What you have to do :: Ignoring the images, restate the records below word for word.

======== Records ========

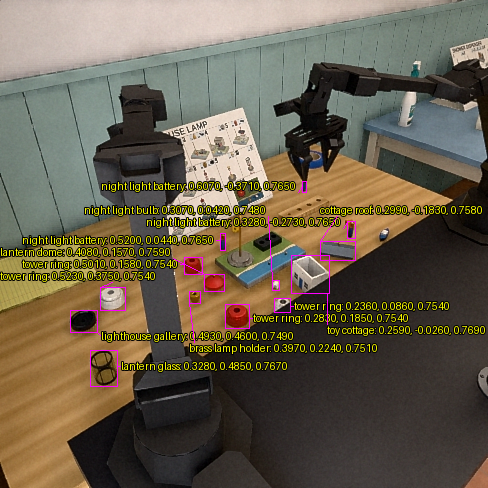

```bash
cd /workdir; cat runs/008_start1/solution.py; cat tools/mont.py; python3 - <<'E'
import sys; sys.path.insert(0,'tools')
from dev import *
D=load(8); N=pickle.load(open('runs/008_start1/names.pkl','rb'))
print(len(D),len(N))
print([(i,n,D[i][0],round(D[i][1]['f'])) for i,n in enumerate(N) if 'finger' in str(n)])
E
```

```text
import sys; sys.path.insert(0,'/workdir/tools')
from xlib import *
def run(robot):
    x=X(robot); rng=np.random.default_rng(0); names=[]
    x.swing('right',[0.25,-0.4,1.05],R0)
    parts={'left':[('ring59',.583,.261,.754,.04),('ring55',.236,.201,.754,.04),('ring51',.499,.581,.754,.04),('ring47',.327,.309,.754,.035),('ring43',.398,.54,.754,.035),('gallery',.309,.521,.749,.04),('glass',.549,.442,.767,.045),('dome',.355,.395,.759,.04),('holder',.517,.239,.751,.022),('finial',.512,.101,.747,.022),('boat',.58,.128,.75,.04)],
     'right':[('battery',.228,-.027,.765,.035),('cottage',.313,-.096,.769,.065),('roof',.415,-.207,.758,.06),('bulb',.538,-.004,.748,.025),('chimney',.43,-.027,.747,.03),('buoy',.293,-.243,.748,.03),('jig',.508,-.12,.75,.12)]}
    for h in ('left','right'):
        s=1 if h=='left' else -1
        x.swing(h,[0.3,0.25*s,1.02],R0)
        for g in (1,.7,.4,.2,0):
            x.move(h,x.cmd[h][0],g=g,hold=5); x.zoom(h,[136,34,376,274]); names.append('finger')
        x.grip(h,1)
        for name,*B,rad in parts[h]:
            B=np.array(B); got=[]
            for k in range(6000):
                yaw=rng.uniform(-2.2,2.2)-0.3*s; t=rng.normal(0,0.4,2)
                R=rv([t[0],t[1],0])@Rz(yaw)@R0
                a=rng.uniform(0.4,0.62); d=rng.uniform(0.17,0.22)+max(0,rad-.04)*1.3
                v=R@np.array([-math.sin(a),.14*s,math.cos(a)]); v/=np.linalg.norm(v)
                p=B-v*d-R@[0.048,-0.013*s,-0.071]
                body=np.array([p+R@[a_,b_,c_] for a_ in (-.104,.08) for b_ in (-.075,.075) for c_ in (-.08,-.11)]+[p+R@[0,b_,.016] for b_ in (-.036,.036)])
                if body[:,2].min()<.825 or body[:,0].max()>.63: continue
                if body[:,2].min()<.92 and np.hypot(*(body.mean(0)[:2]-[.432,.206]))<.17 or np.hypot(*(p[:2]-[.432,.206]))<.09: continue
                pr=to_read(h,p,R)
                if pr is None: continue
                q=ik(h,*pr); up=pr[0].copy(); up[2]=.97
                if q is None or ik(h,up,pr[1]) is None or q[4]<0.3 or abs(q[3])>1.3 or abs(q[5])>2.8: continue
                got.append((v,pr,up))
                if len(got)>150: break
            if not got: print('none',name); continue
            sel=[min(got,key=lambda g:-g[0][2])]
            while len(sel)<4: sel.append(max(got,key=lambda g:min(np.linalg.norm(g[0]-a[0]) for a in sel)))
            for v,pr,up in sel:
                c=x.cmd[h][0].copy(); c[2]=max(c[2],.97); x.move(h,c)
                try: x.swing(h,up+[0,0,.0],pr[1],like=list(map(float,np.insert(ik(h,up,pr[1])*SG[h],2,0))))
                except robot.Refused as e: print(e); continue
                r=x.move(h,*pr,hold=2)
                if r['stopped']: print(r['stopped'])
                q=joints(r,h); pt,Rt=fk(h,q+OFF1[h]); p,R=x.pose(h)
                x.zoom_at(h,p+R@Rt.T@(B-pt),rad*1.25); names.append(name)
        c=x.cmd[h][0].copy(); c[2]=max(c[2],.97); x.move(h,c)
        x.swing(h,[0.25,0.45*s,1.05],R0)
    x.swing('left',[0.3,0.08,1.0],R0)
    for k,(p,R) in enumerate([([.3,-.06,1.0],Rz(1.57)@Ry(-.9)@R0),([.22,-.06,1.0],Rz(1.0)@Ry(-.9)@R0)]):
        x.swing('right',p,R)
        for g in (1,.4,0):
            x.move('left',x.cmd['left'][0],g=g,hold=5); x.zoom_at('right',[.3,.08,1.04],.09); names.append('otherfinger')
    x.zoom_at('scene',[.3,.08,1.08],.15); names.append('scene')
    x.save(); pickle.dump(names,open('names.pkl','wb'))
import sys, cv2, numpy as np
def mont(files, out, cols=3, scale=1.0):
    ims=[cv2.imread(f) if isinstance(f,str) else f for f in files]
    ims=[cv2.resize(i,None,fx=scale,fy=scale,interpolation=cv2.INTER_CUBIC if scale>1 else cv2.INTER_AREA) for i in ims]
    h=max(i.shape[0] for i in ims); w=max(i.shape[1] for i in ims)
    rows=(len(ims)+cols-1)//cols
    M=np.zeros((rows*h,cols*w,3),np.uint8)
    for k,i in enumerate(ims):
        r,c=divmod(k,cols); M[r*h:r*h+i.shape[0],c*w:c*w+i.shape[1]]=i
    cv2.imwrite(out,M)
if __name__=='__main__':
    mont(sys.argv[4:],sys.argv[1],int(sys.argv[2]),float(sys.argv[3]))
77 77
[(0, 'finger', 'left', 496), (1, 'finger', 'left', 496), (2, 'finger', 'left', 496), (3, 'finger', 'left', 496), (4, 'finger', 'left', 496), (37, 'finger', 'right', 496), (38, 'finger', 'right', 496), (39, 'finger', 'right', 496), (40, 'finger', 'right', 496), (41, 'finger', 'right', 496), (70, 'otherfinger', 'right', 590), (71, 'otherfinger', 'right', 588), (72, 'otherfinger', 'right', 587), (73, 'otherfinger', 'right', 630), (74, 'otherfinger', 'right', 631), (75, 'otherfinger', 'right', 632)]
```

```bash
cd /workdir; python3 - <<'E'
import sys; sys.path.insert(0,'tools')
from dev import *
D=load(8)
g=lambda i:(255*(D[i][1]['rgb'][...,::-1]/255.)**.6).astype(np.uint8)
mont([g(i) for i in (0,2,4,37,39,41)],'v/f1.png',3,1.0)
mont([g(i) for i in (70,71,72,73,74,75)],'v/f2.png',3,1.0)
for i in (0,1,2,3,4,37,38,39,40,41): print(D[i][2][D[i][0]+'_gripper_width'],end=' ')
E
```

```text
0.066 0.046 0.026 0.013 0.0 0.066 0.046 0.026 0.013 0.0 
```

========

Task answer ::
```bash
cd /workdir; cat runs/008_start1/solution.py; cat tools/mont.py; python3 - <<'E'
import sys; sys.path.insert(0,'tools')
from dev import *
D=load(8); N=pickle.load(open('runs/008_start1/names.pkl','rb'))
print(len(D),len(N))
print([(i,n,D[i][0],round(D[i][1]['f'])) for i,n in enumerate(N) if 'finger' in str(n)])
E
```

```text
import sys; sys.path.insert(0,'/workdir/tools')
from xlib import *
def run(robot):
    x=X(robot); rng=np.random.default_rng(0); names=[]
    x.swing('right',[0.25,-0.4,1.05],R0)
    parts={'left':[('ring59',.583,.261,.754,.04),('ring55',.236,.201,.754,.04),('ring51',.499,.581,.754,.04),('ring47',.327,.309,.754,.035),('ring43',.398,.54,.754,.035),('gallery',.309,.521,.749,.04),('glass',.549,.442,.767,.045),('dome',.355,.395,.759,.04),('holder',.517,.239,.751,.022),('finial',.512,.101,.747,.022),('boat',.58,.128,.75,.04)],
     'right':[('battery',.228,-.027,.765,.035),('cottage',.313,-.096,.769,.065),('roof',.415,-.207,.758,.06),('bulb',.538,-.004,.748,.025),('chimney',.43,-.027,.747,.03),('buoy',.293,-.243,.748,.03),('jig',.508,-.12,.75,.12)]}
    for h in ('left','right'):
        s=1 if h=='left' else -1
        x.swing(h,[0.3,0.25*s,1.02],R0)
        for g in (1,.7,.4,.2,0):
            x.move(h,x.cmd[h][0],g=g,hold=5); x.zoom(h,[136,34,376,274]); names.append('finger')
        x.grip(h,1)
        for name,*B,rad in parts[h]:
            B=np.array(B); got=[]
            for k in range(6000):
                yaw=rng.uniform(-2.2,2.2)-0.3*s; t=rng.normal(0,0.4,2)
                R=rv([t[0],t[1],0])@Rz(yaw)@R0
                a=rng.uniform(0.4,0.62); d=rng.uniform(0.17,0.22)+max(0,rad-.04)*1.3
                v=R@np.array([-math.sin(a),.14*s,math.cos(a)]); v/=np.linalg.norm(v)
                p=B-v*d-R@[0.048,-0.013*s,-0.071]
                body=np.array([p+R@[a_,b_,c_] for a_ in (-.104,.08) for b_ in (-.075,.075) for c_ in (-.08,-.11)]+[p+R@[0,b_,.016] for b_ in (-.036,.036)])
                if body[:,2].min()<.825 or body[:,0].max()>.63: continue
                if body[:,2].min()<.92 and np.hypot(*(body.mean(0)[:2]-[.432,.206]))<.17 or np.hypot(*(p[:2]-[.432,.206]))<.09: continue
                pr=to_read(h,p,R)
                if pr is None: continue
                q=ik(h,*pr); up=pr[0].copy(); up[2]=.97
                if q is None or ik(h,up,pr[1]) is None or q[4]<0.3 or abs(q[3])>1.3 or abs(q[5])>2.8: continue
                got.append((v,pr,up))
                if len(got)>150: break
            if not got: print('none',name); continue
            sel=[min(got,key=lambda g:-g[0][2])]
            while len(sel)<4: sel.append(max(got,key=lambda g:min(np.linalg.norm(g[0]-a[0]) for a in sel)))
            for v,pr,up in sel:
                c=x.cmd[h][0].copy(); c[2]=max(c[2],.97); x.move(h,c)
                try: x.swing(h,up+[0,0,.0],pr[1],like=list(map(float,np.insert(ik(h,up,pr[1])*SG[h],2,0))))
                except robot.Refused as e: print(e); continue
                r=x.move(h,*pr,hold=2)
                if r['stopped']: print(r['stopped'])
                q=joints(r,h); pt,Rt=fk(h,q+OFF1[h]); p,R=x.pose(h)
                x.zoom_at(h,p+R@Rt.T@(B-pt),rad*1.25); names.append(name)
        c=x.cmd[h][0].copy(); c[2]=max(c[2],.97); x.move(h,c)
        x.swing(h,[0.25,0.45*s,1.05],R0)
    x.swing('left',[0.3,0.08,1.0],R0)
    for k,(p,R) in enumerate([([.3,-.06,1.0],Rz(1.57)@Ry(-.9)@R0),([.22,-.06,1.0],Rz(1.0)@Ry(-.9)@R0)]):
        x.swing('right',p,R)
        for g in (1,.4,0):
            x.move('left',x.cmd['left'][0],g=g,hold=5); x.zoom_at('right',[.3,.08,1.04],.09); names.append('otherfinger')
    x.zoom_at('scene',[.3,.08,1.08],.15); names.append('scene')
    x.save(); pickle.dump(names,open('names.pkl','wb'))
import sys, cv2, numpy as np
def mont(files, out, cols=3, scale=1.0):
    ims=[cv2.imread(f) if isinstance(f,str) else f for f in files]
    ims=[cv2.resize(i,None,fx=scale,fy=scale,interpolation=cv2.INTER_CUBIC if scale>1 else cv2.INTER_AREA) for i in ims]
    h=max(i.shape[0] for i in ims); w=max(i.shape[1] for i in ims)
    rows=(len(ims)+cols-1)//cols
    M=np.zeros((rows*h,cols*w,3),np.uint8)
    for k,i in enumerate(ims):
        r,c=divmod(k,cols); M[r*h:r*h+i.shape[0],c*w:c*w+i.shape[1]]=i
    cv2.imwrite(out,M)
if __name__=='__main__':
    mont(sys.argv[4:],sys.argv[1],int(sys.argv[2]),float(sys.argv[3]))
77 77
[(0, 'finger', 'left', 496), (1, 'finger', 'left', 496), (2, 'finger', 'left', 496), (3, 'finger', 'left', 496), (4, 'finger', 'left', 496), (37, 'finger', 'right', 496), (38, 'finger', 'right', 496), (39, 'finger', 'right', 496), (40, 'finger', 'right', 496), (41, 'finger', 'right', 496), (70, 'otherfinger', 'right', 590), (71, 'otherfinger', 'right', 588), (72, 'otherfinger', 'right', 587), (73, 'otherfinger', 'right', 630), (74, 'otherfinger', 'right', 631), (75, 'otherfinger', 'right', 632)]
```

```bash
cd /workdir; python3 - <<'E'
import sys; sys.path.insert(0,'tools')
from dev import *
D=load(8)
g=lambda i:(255*(D[i][1]['rgb'][...,::-1]/255.)**.6).astype(np.uint8)
mont([g(i) for i in (0,2,4,37,39,41)],'v/f1.png',3,1.0)
mont([g(i) for i in (70,71,72,73,74,75)],'v/f2.png',3,1.0)
for i in (0,1,2,3,4,37,38,39,40,41): print(D[i][2][D[i][0]+'_gripper_width'],end=' ')
E
```

```text
0.066 0.046 0.026 0.013 0.0 0.066 0.046 0.026 0.013 0.0 
```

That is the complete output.